To be honest I expect our friends and family will be quite awesome...excitedly murmuring away n the background but trying not to be too overbearing. I just wonder if we will miss all the fuss, all the welcoming and all the celebration. Who knows? There are many many more things to wonder about at this stage and many more important things to worry about. But I do know that being an Auntie is going to be really fun!

Friday 8 July 2011

Form filling and information sessions

Hello!

My first post...excitement. I thought I would document our experience with the information sessions we have attended so far.

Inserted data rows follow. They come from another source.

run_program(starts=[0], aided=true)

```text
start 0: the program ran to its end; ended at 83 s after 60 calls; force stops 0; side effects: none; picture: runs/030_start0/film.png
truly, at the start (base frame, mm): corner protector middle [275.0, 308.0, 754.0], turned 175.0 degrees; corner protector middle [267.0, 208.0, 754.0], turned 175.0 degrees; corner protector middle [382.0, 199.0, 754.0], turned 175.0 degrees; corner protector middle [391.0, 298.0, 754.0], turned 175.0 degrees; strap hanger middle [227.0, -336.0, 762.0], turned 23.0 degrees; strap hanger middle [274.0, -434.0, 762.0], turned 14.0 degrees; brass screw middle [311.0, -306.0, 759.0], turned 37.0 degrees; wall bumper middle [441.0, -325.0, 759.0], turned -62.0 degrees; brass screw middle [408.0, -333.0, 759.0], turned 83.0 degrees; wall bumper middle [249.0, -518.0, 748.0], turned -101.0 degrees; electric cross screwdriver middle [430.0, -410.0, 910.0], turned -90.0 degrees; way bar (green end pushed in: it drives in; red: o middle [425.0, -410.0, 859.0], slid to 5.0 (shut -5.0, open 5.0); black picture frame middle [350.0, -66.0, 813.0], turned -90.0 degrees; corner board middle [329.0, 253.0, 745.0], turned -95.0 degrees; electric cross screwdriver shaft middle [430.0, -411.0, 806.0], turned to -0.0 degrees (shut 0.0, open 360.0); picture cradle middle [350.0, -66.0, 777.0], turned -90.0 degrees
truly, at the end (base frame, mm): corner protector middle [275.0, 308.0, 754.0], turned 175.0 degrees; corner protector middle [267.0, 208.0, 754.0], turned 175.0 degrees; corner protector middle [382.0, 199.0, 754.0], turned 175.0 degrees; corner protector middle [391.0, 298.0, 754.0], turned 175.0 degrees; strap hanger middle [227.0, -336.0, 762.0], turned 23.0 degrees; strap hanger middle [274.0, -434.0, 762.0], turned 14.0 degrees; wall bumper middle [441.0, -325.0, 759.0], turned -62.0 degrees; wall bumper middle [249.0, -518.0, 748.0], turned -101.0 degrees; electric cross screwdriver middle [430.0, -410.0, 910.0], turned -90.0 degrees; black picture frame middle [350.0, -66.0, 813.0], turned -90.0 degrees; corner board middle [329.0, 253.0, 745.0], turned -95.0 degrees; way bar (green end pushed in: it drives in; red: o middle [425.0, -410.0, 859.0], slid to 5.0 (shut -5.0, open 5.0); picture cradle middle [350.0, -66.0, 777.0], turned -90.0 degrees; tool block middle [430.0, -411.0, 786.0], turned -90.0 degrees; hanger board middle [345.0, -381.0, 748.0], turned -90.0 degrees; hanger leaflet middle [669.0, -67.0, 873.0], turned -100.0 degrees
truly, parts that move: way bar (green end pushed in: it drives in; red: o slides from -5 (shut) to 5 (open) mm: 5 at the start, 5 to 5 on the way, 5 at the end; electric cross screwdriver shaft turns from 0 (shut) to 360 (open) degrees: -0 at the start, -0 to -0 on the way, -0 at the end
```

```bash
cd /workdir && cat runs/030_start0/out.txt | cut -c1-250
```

So after advice from the lovely people at www.newfamilysocial.co.uk we decided we should check out two different adoption agencies. Where we live there is one big county one and a smaller city local authority. We thought we would go with the county one as it's nearer but on advice went to the other one just in case. Wow...I'm glad we did! The county one talked about wanting adopters from different backgrounds at the beginning but the whole presentation was littered with "they need a Mum and a Dad" as well as crayon drawings of mummies and daddies. Ridiculous. Definitely not practising what they preached there! There was also an overwhelming vibe that they were doing us a favour and potential adopters were almost an inconvenience. Erm...more like essential! I don't like the way they made you feel like it was a hideous trial you had to go through to "prove your worth". Odd. Anyway, we went off to the city one and they were genuinely inclusive and wonderful and incredibly friendly (plus we didn't have to take part in a cringey quiz).

Which means that I would definitely reinforce the advice we were given: you're awesome, they need you so shop around!

So after more form filling in we've been offered a home visit by the county authority (their session was first) and we've sent off our form for the city one. Hopefully the social worker will be able to come during the school holidays.

Excitement!

I'm already feeling like I don't know if we want one or two children. Lovely sensible people seem to suggest that you just wait and see nearer the time. Although clearly it is something we need to think/talk about a lot!

So...that's the end of my first post. Will I keep this up I wonder. I'll try!